Since \(\det \mathbf {W}\ne 0\) it follows that Φ(u) = W−1 Φ(f) and hence

$$\displaystyle \begin{aligned} \mathcal{I}u=u-\mathbf{g}{\mathbf{W}}^{-1}\Phi(f)=f, \end{aligned} $$
(17)

from where formula (12) is obtained. Moreover, since the input function f ∈ C[a, b] is arbitrary, we have \(R(\mathcal {I})=C[a,b]\) which means that \(\mathcal {I}\) is bijective.

Lastly, in (12) the functionals Φk are bounded on C[a, b] and hence the operator \(\mathcal {I}^{-1}\) is bounded. Thus, if the operator \(\mathcal {I}\) is bijective then it is correct. □

Let now the mth order linear differential operator A : C[a, b] → C[a, b]:

$$\displaystyle \begin{aligned} Au=a_m(x)\frac{d^mu}{dx^m}+a_{m-1}(x)\frac{d^{m-1}u}{dx^{m-1}}+\cdots+a_1(x)\frac{du}{dx}+a_0(x), \end{aligned} $$
(18)

where the coefficients ai(x) ∈ C[a, b], i = 0, …, m, am(x)≠0, and \(\widehat {A}:C[a,b]\rightarrow C[a,b]\) be a restriction of A on \(D(\widehat {A})\) by specifying initial or boundary conditions. We assume that \(\widehat {A}\) is a bijective operator and that the inverse \(\widehat {A}^{-1}\) is known. Further, let K(x, s) be degenerate as in (3), and the vectors g and Φ be as in (5) and (6), respectively.

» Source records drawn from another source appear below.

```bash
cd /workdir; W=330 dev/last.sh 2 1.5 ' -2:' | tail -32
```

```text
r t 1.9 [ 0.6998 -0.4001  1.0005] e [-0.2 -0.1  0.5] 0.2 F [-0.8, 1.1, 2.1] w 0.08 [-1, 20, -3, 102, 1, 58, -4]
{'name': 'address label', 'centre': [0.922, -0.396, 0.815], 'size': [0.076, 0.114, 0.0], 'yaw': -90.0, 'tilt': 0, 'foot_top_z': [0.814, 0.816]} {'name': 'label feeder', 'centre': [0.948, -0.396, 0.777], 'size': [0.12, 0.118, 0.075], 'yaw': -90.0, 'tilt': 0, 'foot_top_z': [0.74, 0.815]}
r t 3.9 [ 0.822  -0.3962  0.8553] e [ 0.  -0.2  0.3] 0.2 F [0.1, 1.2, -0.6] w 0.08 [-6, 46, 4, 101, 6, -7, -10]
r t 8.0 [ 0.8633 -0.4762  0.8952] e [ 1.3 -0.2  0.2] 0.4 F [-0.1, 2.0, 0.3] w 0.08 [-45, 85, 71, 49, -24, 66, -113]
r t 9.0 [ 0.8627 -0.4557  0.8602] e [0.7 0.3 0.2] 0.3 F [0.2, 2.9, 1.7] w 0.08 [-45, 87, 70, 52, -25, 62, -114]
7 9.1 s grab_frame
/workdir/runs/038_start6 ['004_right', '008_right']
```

Then the Fredholm integro-differential equation (2) can be put in the form

$$\displaystyle \begin{aligned} Bu=\widehat{A}u-\mathbf{g}\Phi(\widehat{A}u)=f, \quad D(B)=D(\widehat{A}). {} \end{aligned} $$
(19)

The existence and uniqueness criteria and the solution of the integro-differential equation (19) are provided by the following theorem.

Theorem 2

Let the restriction \(\widehat {A}:C[a,b]\rightarrow C[a,b]\) be a bijective linear operator and \(\widehat {A}^{-1}\) its inverse, the vectors g and Φ as in (5) and (6), respectively, and B : C[a, b] → C[a, b] the linear operator

$$\displaystyle \begin{aligned} Bu=\widehat{A}u-\mathbf{g}\Phi(\widehat{A}u), \quad D(B)=D(\widehat{A}). {} \end{aligned} $$
(20)

Then the following statements are true:

  1. (i)

    The operator B is bijective on C[a, b] if and only if

    $$\displaystyle \begin{aligned} \det \mathbf{W}= \det[{\mathbf{I}}_n-\Phi(\mathbf{g})] \neq 0, {} \end{aligned} $$
    (21)

    and the unique solution to problem Bu = f, for any f  C[a, b], is given by the formula

    $$\displaystyle \begin{aligned} u=B^{-1}f=\widehat{A}^{-1}f+\widehat{A}^{-1}\mathbf{g}{\mathbf{W}}^{-1}\Phi(f). {} \end{aligned} $$
    (22)
  2. (ii)

    If in addition the inverse operator \(\widehat {A}^{-1}\) is bounded on C[a, b], then the operator B correct.

Proof

  1. (i)

    Set \(\widehat {A}u=y,\ y\in C[a,b],\) and express Bu = f as

    $$\displaystyle \begin{aligned} y-\mathbf{g}\Phi(y)=f. {} \end{aligned} $$
    (23)

    This is an integral equation of the type (7). From Theorem 1 follows that Eq. (23) has a unique solution if and only if

    $$\displaystyle \begin{aligned} \det \mathbf{W}= \det[{\mathbf{I}}_n-\Phi(\mathbf{g})] \neq 0, \end{aligned} $$
    (24)

    and that its unique solution is given by

    $$\displaystyle \begin{aligned} y=f+\mathbf{g}{\mathbf{W}}^{-1}\Phi(f). {} \end{aligned} $$
    (25)

    Acting by the operator \(\widehat {A}^{-1}\) on both sides of (25), we get

    $$\displaystyle \begin{aligned} \widehat{A}^{-1}y=\widehat{A}^{-1}f+\widehat{A}^{-1}\mathbf{g}{\mathbf{W}}^{-1}\Phi(f). \end{aligned} $$
    (26)

    and hence

    $$\displaystyle \begin{aligned} u=\widehat{A}^{-1}f+\widehat{A}^{-1}\mathbf{g}{\mathbf{W}}^{-1}\Phi(f), \end{aligned} $$
    (27)

    which is the solution formula (22). Furthermore, since f ∈ C[a, b] is arbitrary, we have R(B) = C[a, b] which means that B is bijective.

  2. (ii)

    Suppose that (21) is true and that the operator \(\widehat {A}^{-1}\) is bounded on C[a, b]. Then by (i) the operator B is bijective and the unique solution to Bu = f is given by (22). Additionally, in (22) the operator \(\widehat {A}^{-1}\) and the functionals Φ1, …, Φn are bounded on C[a, b] and hence the operator B−1 is bounded too. Therefore the operator B is correct.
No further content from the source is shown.